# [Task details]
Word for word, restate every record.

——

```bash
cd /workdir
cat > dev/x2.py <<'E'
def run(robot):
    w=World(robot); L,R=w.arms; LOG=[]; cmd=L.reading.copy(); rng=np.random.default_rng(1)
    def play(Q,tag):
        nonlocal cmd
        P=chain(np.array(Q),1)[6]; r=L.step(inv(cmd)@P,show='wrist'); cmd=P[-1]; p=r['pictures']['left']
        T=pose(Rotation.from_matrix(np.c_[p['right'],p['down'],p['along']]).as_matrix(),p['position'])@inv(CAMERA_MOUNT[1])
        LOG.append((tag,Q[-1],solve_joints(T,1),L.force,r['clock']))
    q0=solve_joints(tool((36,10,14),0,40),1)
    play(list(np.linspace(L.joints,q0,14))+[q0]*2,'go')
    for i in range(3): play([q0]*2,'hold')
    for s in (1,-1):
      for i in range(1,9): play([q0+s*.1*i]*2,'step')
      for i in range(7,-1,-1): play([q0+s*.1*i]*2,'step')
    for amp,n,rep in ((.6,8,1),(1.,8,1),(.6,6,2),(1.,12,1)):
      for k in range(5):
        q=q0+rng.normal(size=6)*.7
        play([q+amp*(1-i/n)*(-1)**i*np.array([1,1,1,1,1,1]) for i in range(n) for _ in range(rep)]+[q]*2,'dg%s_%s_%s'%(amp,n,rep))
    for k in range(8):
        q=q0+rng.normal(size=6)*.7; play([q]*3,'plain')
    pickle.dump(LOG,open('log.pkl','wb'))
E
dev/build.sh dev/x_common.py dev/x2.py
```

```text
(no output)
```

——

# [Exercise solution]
```bash
cd /workdir
cat > dev/x2.py <<'E'
def run(robot):
    w=World(robot); L,R=w.arms; LOG=[]; cmd=L.reading.copy(); rng=np.random.default_rng(1)
    def play(Q,tag):
        nonlocal cmd
        P=chain(np.array(Q),1)[6]; r=L.step(inv(cmd)@P,show='wrist'); cmd=P[-1]; p=r['pictures']['left']
        T=pose(Rotation.from_matrix(np.c_[p['right'],p['down'],p['along']]).as_matrix(),p['position'])@inv(CAMERA_MOUNT[1])
        LOG.append((tag,Q[-1],solve_joints(T,1),L.force,r['clock']))
    q0=solve_joints(tool((36,10,14),0,40),1)
    play(list(np.linspace(L.joints,q0,14))+[q0]*2,'go')
    for i in range(3): play([q0]*2,'hold')
    for s in (1,-1):
      for i in range(1,9): play([q0+s*.1*i]*2,'step')
      for i in range(7,-1,-1): play([q0+s*.1*i]*2,'step')
    for amp,n,rep in ((.6,8,1),(1.,8,1),(.6,6,2),(1.,12,1)):
      for k in range(5):
        q=q0+rng.normal(size=6)*.7
        play([q+amp*(1-i/n)*(-1)**i*np.array([1,1,1,1,1,1]) for i in range(n) for _ in range(rep)]+[q]*2,'dg%s_%s_%s'%(amp,n,rep))
    for k in range(8):
        q=q0+rng.normal(size=6)*.7; play([q]*3,'plain')
    pickle.dump(LOG,open('log.pkl','wb'))
E
dev/build.sh dev/x_common.py dev/x2.py
```

```text
(no output)
```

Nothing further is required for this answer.